It didn’t go quite according to plan but what a fantastic Baja adventure.


Roger (Bacquito)and Ronnie (Desert Rat)

And what a pair of tough old Nomads for companions. About now Ronnie (Desert Rat ), Roger (Bacquito) and I were hoping to be safely returning to camp after standing on top of Picacho Diablo, Baja’s awesome high point.

Roger was good enough to let us leave our vehicles at his house in Ensenada and then drove us to the park. Ronnie had driven all the way from his home in Laredo, Texas.

We arrived at the San Pedro Martir on May 23, and set out mid-morning on Friday, May 24 to begin the long, heavy haul from the Padre Kino campsite with 5-6 days supply of food and a few pints of water each.


Roger and Ronnie

We intended to camp at the Botella Azul trailhead, and then next evening down at the bottom of Canyon Diablo, at Campo Noche, where there is plenty of water.

Temps were in the upper 70s during the day as we made our way through the pine and aspen forest. It was predictably tough going with rugged, steep slopes and many fallen trees to deal with.


Roger again leading the way.

As agreed, we settled on an easy pace to minimize risk of injury and we all knew the odds were long that we would make it all the way to the summit, and we might not even make it to Campo Noche.



Five hours or so into the attempt, at a spring before we reached Blue Bottle, we caught up with a party of Mexican hikers who were en route to Picacho. While they pushed on we filtered water and assessed our situation. Thinking about what we had passed through and the long steep drop to the canyon bottom ahead, and the rapidly deteriorating condition of his boots, Roger reluctantly but very wisely decided to abandon his quest, camp for the night by the spring and return to camp next morning.


Purifying water at the spring

Ronnie at 70 knew if he didn’t go for the summit now, it would probably never happen. So we agreed that he would continue, hoping to hook up with the Mexican party ahead, and I would return with Roger the next morning.

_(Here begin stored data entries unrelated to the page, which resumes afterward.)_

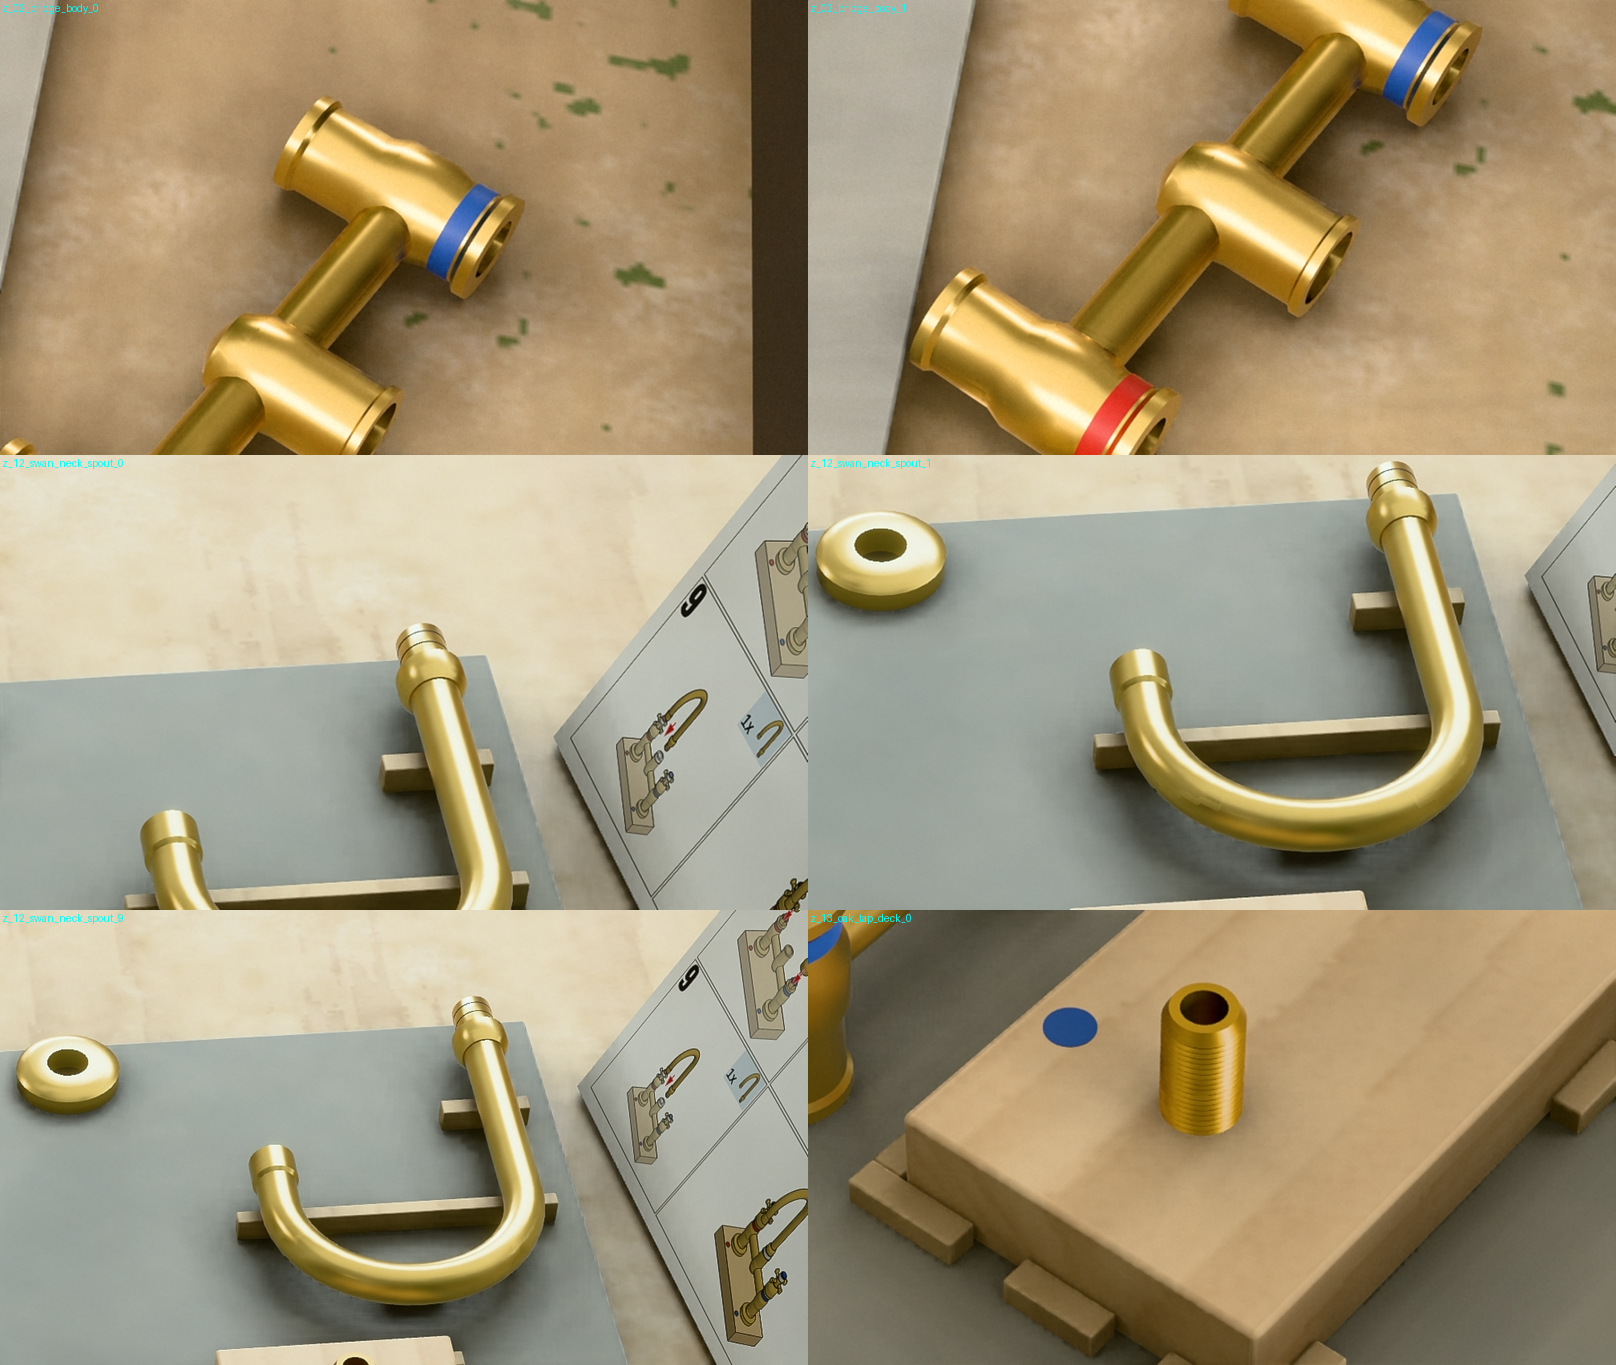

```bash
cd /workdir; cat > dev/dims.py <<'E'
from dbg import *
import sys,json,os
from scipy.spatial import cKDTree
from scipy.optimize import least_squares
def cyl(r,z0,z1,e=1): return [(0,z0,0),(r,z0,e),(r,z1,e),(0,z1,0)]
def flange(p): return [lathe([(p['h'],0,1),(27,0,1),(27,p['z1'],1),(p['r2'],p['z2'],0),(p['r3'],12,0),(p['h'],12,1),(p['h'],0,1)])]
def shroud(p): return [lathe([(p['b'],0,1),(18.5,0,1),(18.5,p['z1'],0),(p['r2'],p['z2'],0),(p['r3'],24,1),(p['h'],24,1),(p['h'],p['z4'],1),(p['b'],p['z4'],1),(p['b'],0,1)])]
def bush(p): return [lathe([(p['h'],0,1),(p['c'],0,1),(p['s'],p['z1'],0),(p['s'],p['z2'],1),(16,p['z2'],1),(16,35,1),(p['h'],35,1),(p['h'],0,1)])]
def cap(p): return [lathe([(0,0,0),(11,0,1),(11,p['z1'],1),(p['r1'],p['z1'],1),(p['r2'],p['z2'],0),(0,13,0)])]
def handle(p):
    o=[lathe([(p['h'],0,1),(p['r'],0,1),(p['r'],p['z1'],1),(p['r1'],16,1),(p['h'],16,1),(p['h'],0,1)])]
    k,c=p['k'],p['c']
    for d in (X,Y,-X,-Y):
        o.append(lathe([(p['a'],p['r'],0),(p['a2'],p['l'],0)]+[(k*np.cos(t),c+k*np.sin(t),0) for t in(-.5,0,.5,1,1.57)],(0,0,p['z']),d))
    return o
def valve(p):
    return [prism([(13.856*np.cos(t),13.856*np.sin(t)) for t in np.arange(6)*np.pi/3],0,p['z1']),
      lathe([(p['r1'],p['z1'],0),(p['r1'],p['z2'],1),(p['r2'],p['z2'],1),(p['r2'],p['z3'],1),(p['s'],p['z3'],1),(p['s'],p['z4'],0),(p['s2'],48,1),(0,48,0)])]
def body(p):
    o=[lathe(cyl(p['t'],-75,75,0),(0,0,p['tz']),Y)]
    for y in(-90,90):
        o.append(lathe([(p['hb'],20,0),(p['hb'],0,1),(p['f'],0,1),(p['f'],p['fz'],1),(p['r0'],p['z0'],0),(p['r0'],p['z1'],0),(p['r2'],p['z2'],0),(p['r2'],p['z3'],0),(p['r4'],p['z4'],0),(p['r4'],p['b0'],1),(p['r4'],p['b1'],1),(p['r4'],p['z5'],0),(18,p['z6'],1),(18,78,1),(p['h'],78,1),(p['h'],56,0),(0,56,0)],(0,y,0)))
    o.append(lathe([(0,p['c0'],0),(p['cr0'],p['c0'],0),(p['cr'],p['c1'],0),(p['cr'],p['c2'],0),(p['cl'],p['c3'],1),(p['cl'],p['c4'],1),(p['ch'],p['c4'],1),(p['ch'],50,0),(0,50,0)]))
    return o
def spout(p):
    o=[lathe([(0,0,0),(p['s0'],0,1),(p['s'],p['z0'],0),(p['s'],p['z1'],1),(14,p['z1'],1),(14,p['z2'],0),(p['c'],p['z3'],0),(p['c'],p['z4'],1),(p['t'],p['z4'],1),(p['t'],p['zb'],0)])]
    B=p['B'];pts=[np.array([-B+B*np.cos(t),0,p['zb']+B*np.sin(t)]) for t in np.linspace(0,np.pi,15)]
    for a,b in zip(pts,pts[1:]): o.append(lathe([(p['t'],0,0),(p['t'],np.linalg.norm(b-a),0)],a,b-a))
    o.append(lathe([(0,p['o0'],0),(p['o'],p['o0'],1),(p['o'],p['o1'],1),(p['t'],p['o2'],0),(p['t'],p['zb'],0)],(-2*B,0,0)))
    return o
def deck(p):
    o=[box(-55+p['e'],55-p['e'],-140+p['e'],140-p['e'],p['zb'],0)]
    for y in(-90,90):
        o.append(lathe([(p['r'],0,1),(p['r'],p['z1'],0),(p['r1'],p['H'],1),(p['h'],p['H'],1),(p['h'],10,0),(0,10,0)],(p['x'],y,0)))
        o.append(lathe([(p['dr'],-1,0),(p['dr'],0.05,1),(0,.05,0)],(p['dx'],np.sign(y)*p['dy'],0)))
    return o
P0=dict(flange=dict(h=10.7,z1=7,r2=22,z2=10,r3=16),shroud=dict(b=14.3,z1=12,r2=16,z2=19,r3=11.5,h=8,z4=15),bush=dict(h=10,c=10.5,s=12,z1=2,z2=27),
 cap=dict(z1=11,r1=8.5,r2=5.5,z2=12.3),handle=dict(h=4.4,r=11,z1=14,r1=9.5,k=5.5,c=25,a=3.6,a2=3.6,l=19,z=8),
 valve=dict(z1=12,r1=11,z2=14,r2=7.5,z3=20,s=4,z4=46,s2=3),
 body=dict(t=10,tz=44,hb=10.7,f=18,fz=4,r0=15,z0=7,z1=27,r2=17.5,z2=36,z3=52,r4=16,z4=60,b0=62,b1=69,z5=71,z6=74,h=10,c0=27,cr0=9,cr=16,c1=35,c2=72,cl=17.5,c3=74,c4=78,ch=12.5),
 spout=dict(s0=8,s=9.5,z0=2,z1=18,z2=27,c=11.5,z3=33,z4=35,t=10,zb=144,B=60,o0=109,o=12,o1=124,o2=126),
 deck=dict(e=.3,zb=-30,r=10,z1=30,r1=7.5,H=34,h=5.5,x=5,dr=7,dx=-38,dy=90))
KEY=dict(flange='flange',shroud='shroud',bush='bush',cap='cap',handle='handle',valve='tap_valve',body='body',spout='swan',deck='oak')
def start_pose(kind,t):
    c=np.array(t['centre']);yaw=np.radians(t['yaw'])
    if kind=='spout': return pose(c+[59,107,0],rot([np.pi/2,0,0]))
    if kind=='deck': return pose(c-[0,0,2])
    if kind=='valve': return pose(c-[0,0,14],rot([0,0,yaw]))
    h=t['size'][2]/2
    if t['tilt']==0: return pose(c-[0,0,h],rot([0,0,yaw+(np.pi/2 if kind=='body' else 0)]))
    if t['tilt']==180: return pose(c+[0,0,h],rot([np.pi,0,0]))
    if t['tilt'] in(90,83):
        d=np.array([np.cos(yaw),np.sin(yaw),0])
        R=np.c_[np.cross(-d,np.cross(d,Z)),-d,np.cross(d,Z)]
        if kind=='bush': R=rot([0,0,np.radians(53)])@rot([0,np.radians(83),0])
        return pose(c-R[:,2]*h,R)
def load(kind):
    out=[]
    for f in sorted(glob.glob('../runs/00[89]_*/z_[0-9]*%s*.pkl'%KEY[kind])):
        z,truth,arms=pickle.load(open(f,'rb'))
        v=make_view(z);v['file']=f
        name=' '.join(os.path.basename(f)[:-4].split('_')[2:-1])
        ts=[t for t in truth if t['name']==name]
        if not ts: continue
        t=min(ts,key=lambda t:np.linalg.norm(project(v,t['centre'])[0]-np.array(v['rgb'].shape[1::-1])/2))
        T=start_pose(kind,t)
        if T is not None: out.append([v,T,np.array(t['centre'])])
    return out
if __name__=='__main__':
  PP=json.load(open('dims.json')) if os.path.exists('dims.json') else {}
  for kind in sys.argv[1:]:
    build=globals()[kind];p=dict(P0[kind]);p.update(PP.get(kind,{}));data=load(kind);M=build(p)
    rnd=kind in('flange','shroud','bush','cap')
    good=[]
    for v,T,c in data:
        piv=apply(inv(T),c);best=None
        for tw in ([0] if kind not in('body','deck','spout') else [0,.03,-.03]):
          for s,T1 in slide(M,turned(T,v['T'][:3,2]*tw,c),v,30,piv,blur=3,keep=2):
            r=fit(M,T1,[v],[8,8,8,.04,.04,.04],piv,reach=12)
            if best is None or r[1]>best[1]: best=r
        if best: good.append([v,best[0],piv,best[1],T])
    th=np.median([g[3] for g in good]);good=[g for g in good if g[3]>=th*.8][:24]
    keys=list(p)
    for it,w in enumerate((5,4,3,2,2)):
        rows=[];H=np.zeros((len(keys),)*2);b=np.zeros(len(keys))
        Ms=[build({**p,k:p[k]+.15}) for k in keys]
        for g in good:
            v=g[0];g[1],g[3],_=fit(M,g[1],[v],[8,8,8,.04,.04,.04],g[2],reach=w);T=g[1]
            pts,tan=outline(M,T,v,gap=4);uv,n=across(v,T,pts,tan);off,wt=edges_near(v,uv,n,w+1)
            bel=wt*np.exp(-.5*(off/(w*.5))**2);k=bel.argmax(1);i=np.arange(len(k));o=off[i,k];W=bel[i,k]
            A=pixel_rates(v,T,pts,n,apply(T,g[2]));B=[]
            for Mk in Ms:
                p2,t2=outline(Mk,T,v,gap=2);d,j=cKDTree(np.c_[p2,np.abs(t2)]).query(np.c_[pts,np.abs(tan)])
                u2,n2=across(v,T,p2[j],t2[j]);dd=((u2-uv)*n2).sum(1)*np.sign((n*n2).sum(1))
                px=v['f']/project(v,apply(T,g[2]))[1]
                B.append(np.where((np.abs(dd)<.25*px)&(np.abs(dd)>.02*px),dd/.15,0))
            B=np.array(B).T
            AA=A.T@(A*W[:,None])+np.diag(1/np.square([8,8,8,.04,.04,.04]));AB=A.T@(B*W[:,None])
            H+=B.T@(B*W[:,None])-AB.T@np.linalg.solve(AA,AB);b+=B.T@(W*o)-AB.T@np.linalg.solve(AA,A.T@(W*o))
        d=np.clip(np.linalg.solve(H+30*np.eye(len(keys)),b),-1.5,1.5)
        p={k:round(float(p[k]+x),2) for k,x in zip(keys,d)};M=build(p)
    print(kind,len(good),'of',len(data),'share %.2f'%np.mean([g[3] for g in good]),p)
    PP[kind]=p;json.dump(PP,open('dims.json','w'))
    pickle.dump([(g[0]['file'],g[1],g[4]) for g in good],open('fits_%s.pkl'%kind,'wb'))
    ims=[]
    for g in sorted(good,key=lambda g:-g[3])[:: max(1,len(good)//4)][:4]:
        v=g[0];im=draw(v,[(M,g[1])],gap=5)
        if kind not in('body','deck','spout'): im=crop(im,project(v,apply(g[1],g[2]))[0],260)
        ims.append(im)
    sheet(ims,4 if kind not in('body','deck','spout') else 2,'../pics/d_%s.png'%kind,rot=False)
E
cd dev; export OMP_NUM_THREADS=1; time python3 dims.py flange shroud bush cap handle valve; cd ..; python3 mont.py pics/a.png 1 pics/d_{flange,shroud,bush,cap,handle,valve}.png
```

A couple of hours later Ronnie made it all the way to the Blue Bottle trailhead and met the group there. They kindly agreed to let him join them… but Ronnie, worried that he might slow them down, decided to race the night all the way back to where we were camped.

It was dark before he found us and he eventually made camp alone just a few hundred yards from where we were.

Luckily, Roger and I were in no hurry to leave next morning, and Ronnie wandered up just as we were finishing breakfast and packing up.

Ironically, at midnight that night, by the light of a full moon, a couple of young Mexicans set out from Padre Kino attempting to set a record for the fastest roundtrip climb of Picacho Diablo from the Kino campground. They had support crew at Blue Bottle, at Campo Noche and up on Picacho. We heard the two record chasers rushing by around 1 AM. What took us five hours took them a little over one! [I’ll post the story and pictures in a separate thread]

In spite of our disappointment, it was a good feeling to be all back together... and after 4 or 5 hours safely back in camp.


Graham looking across Canyon Diablo

While Roger recovered, Ronnie and I explored the edge of Canyon Diablo and peered wistfully over at the peak, examining the route we hoped to one day take. And just for a few moments we caught sight of a figure standing triumphantly on the summit. We guessed correctly it was one of the party that Ronnie nearly joined.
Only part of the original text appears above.